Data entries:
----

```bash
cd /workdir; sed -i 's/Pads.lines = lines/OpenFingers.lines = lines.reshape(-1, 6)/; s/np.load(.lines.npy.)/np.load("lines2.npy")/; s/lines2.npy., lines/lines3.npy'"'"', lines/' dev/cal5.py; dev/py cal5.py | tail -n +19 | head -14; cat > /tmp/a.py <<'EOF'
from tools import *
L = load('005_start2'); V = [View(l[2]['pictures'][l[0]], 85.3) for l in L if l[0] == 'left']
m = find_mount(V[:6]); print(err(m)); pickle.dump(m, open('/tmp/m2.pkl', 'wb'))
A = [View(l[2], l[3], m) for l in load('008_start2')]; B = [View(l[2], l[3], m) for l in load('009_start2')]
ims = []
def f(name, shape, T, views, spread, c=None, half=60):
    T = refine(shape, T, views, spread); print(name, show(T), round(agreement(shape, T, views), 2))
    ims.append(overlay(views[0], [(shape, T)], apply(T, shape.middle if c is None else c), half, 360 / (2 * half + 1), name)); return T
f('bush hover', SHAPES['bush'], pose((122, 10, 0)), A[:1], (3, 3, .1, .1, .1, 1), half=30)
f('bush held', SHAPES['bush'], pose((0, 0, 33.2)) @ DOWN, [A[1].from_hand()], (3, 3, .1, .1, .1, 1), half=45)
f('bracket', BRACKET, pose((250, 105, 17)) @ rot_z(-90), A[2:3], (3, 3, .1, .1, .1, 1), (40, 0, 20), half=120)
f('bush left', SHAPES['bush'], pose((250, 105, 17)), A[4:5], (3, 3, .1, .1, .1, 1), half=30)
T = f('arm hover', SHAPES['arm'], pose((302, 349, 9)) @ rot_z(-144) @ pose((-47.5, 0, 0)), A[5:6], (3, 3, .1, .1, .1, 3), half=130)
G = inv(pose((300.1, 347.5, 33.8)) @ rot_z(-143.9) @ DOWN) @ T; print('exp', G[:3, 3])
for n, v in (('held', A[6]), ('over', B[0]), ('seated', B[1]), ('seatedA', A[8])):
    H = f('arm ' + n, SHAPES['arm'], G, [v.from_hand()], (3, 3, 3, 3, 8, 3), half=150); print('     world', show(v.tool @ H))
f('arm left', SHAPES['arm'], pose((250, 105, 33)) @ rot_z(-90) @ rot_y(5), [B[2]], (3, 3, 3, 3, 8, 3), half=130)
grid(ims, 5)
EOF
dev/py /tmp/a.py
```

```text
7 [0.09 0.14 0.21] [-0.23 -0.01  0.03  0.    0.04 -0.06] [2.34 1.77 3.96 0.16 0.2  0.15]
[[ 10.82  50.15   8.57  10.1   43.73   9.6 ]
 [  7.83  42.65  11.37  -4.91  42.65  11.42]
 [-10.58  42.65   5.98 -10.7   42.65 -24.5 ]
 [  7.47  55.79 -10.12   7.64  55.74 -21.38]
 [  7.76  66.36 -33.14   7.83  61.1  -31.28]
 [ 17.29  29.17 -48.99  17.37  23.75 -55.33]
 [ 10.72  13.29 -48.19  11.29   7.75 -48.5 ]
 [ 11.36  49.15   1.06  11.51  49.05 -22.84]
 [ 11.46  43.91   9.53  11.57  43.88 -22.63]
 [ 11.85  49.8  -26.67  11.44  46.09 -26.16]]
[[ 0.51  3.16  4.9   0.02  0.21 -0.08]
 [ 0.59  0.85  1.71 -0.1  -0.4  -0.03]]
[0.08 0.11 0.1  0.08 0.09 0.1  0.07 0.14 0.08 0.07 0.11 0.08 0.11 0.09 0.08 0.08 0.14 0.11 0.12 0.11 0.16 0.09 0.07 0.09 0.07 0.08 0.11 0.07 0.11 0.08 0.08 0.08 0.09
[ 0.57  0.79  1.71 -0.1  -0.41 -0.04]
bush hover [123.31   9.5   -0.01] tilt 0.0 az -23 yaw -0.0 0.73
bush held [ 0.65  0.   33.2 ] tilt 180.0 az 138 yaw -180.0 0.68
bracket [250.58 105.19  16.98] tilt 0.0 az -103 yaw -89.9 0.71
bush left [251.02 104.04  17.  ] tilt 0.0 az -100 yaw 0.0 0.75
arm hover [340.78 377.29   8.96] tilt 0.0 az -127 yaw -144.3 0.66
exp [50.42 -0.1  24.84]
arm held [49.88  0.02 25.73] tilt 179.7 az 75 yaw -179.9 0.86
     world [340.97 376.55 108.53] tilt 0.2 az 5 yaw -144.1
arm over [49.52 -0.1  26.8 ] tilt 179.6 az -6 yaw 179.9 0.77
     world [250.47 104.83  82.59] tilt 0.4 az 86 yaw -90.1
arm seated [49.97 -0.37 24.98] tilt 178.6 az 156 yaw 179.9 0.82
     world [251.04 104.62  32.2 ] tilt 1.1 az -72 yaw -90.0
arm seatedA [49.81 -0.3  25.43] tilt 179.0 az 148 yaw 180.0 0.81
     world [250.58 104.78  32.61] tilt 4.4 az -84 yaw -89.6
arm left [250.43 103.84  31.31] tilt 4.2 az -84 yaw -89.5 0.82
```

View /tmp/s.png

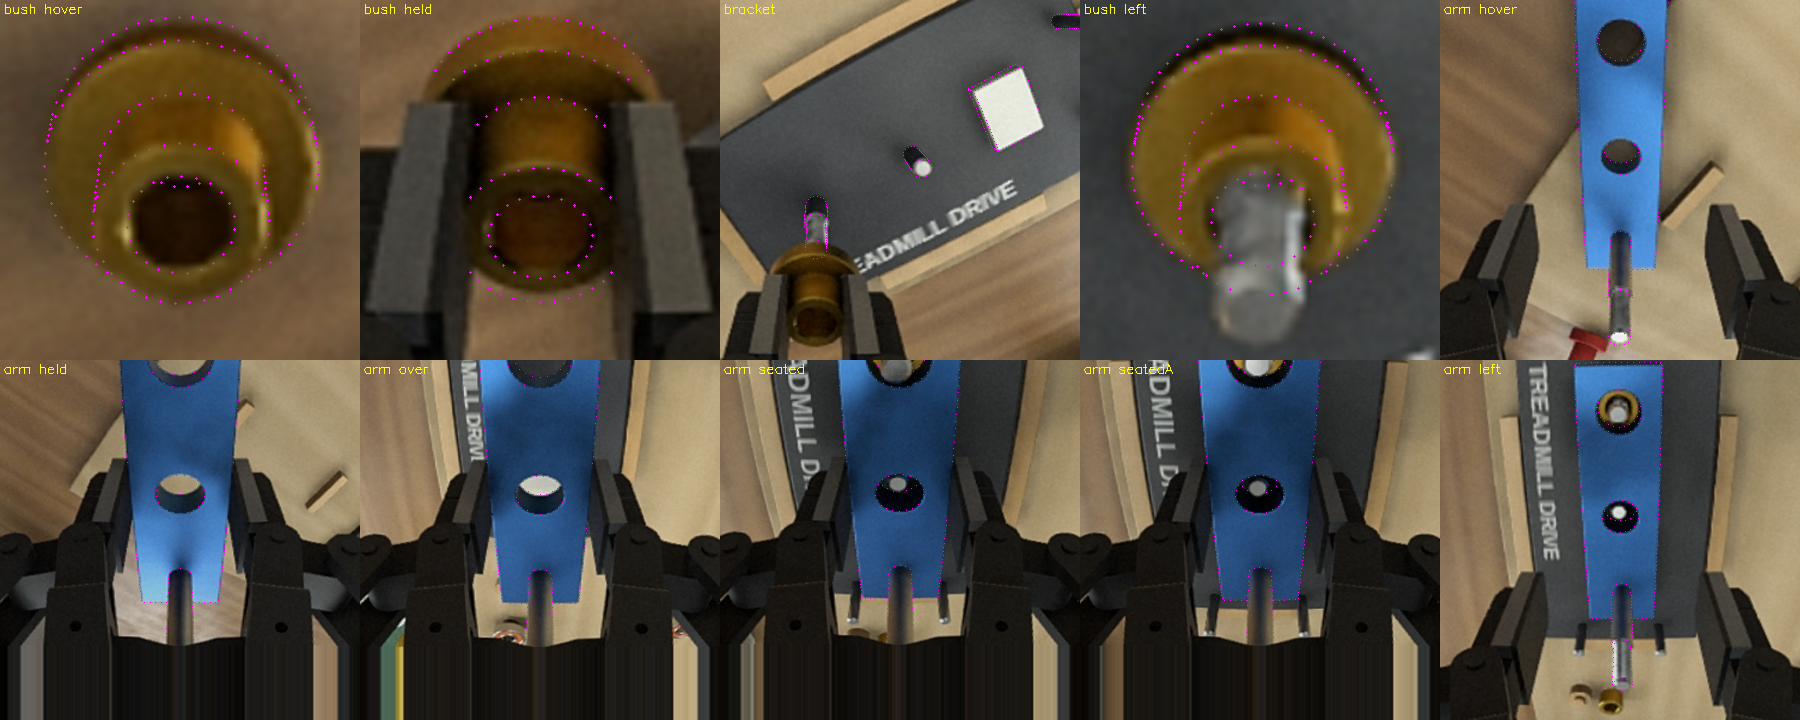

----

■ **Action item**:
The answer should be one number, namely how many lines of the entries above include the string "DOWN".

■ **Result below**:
2